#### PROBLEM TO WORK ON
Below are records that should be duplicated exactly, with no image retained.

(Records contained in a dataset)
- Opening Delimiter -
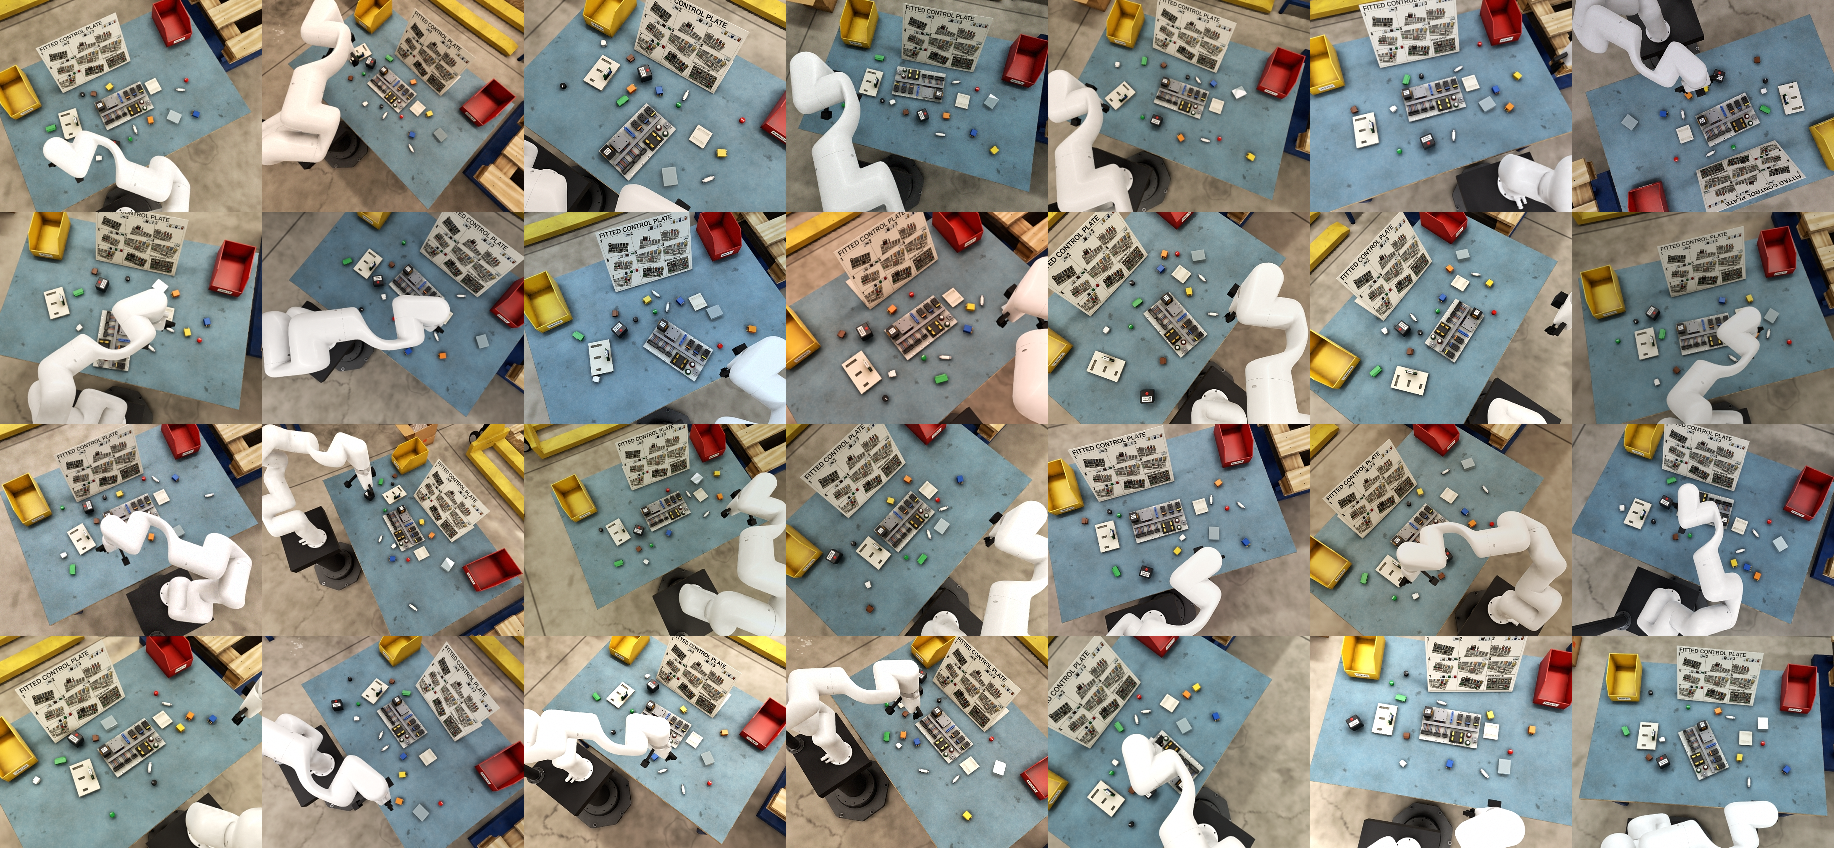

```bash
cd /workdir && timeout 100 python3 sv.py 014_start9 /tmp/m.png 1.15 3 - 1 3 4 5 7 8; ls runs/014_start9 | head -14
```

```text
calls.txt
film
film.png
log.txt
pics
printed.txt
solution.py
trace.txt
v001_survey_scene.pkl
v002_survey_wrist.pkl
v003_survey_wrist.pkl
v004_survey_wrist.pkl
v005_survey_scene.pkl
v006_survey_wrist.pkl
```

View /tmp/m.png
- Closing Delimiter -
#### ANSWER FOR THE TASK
```bash
cd /workdir && timeout 100 python3 sv.py 014_start9 /tmp/m.png 1.15 3 - 1 3 4 5 7 8; ls runs/014_start9 | head -14
```

```text
calls.txt
film
film.png
log.txt
pics
printed.txt
solution.py
trace.txt
v001_survey_scene.pkl
v002_survey_wrist.pkl
v003_survey_wrist.pkl
v004_survey_wrist.pkl
v005_survey_scene.pkl
v006_survey_wrist.pkl
```

View /tmp/m.png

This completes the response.